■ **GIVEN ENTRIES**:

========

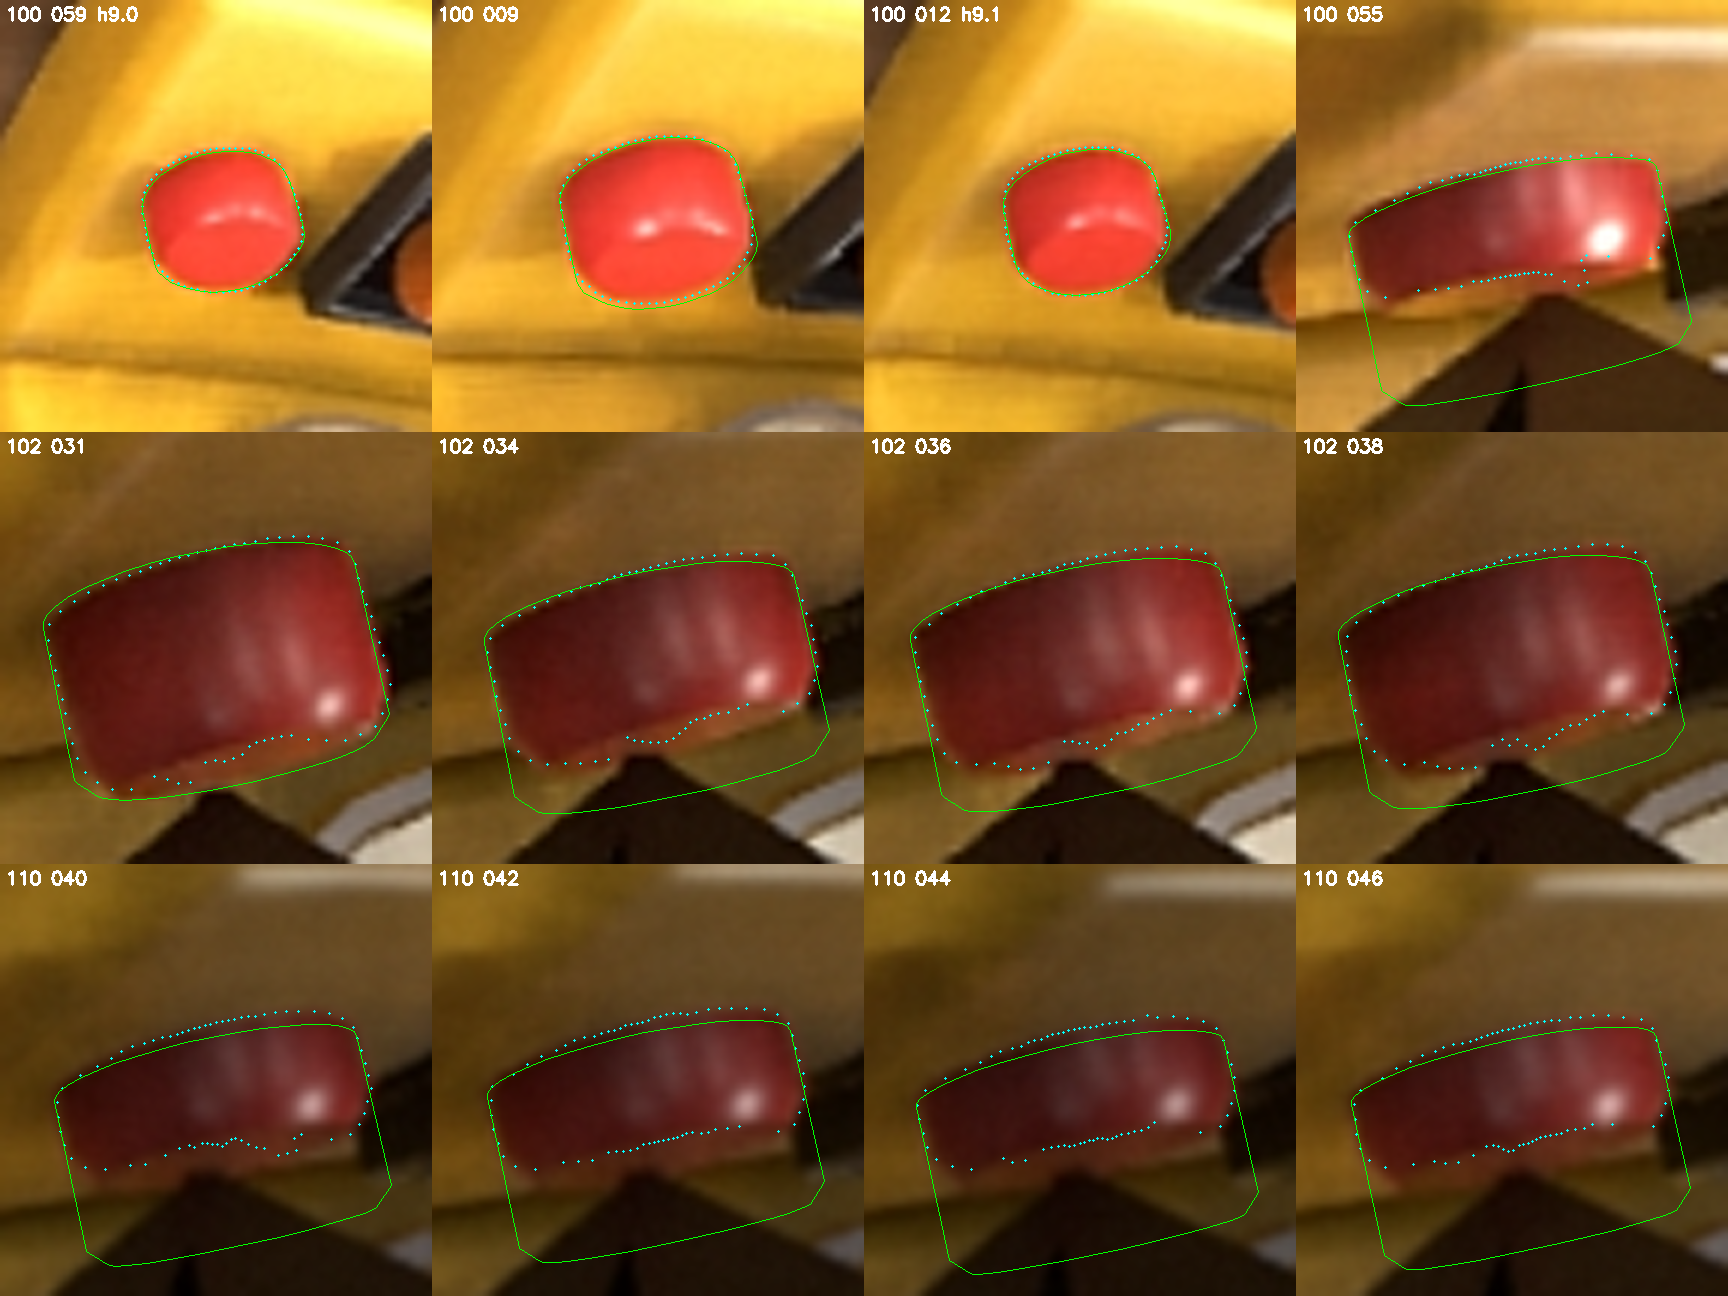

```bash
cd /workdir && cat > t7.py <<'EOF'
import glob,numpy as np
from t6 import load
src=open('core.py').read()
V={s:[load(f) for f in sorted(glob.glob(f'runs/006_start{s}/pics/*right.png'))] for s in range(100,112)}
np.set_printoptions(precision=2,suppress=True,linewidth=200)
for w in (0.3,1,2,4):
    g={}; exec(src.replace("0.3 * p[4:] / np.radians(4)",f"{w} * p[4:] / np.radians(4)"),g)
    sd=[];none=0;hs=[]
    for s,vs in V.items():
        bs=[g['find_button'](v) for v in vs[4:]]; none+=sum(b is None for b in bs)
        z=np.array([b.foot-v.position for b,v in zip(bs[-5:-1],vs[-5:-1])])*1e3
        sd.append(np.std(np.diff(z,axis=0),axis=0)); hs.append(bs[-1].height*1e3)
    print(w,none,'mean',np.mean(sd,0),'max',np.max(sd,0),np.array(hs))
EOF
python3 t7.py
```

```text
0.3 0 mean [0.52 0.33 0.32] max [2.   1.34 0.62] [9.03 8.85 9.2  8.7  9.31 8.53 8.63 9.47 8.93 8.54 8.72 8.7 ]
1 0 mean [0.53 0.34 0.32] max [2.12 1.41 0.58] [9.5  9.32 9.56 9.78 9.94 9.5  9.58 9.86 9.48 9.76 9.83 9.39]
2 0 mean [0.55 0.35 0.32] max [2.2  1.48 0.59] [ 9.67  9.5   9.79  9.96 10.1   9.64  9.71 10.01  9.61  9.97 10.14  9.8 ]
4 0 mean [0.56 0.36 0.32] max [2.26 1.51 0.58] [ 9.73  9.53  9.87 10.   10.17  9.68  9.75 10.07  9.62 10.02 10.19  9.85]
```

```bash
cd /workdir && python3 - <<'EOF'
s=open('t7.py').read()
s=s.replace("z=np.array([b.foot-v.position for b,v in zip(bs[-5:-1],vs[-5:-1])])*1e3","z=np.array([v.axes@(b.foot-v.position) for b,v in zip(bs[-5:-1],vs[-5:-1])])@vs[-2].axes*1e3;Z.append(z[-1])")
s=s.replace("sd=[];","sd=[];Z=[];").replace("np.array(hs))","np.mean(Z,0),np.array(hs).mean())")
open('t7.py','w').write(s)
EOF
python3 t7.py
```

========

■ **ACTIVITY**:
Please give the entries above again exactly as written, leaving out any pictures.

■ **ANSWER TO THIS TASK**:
```bash
cd /workdir && cat > t7.py <<'EOF'
import glob,numpy as np
from t6 import load
src=open('core.py').read()
V={s:[load(f) for f in sorted(glob.glob(f'runs/006_start{s}/pics/*right.png'))] for s in range(100,112)}
np.set_printoptions(precision=2,suppress=True,linewidth=200)
for w in (0.3,1,2,4):
    g={}; exec(src.replace("0.3 * p[4:] / np.radians(4)",f"{w} * p[4:] / np.radians(4)"),g)
    sd=[];none=0;hs=[]
    for s,vs in V.items():
        bs=[g['find_button'](v) for v in vs[4:]]; none+=sum(b is None for b in bs)
        z=np.array([b.foot-v.position for b,v in zip(bs[-5:-1],vs[-5:-1])])*1e3
        sd.append(np.std(np.diff(z,axis=0),axis=0)); hs.append(bs[-1].height*1e3)
    print(w,none,'mean',np.mean(sd,0),'max',np.max(sd,0),np.array(hs))
EOF
python3 t7.py
```

```text
0.3 0 mean [0.52 0.33 0.32] max [2.   1.34 0.62] [9.03 8.85 9.2  8.7  9.31 8.53 8.63 9.47 8.93 8.54 8.72 8.7 ]
1 0 mean [0.53 0.34 0.32] max [2.12 1.41 0.58] [9.5  9.32 9.56 9.78 9.94 9.5  9.58 9.86 9.48 9.76 9.83 9.39]
2 0 mean [0.55 0.35 0.32] max [2.2  1.48 0.59] [ 9.67  9.5   9.79  9.96 10.1   9.64  9.71 10.01  9.61  9.97 10.14  9.8 ]
4 0 mean [0.56 0.36 0.32] max [2.26 1.51 0.58] [ 9.73  9.53  9.87 10.   10.17  9.68  9.75 10.07  9.62 10.02 10.19  9.85]
```

```bash
cd /workdir && python3 - <<'EOF'
s=open('t7.py').read()
s=s.replace("z=np.array([b.foot-v.position for b,v in zip(bs[-5:-1],vs[-5:-1])])*1e3","z=np.array([v.axes@(b.foot-v.position) for b,v in zip(bs[-5:-1],vs[-5:-1])])@vs[-2].axes*1e3;Z.append(z[-1])")
s=s.replace("sd=[];","sd=[];Z=[];").replace("np.array(hs))","np.mean(Z,0),np.array(hs).mean())")
open('t7.py','w').write(s)
EOF
python3 t7.py
```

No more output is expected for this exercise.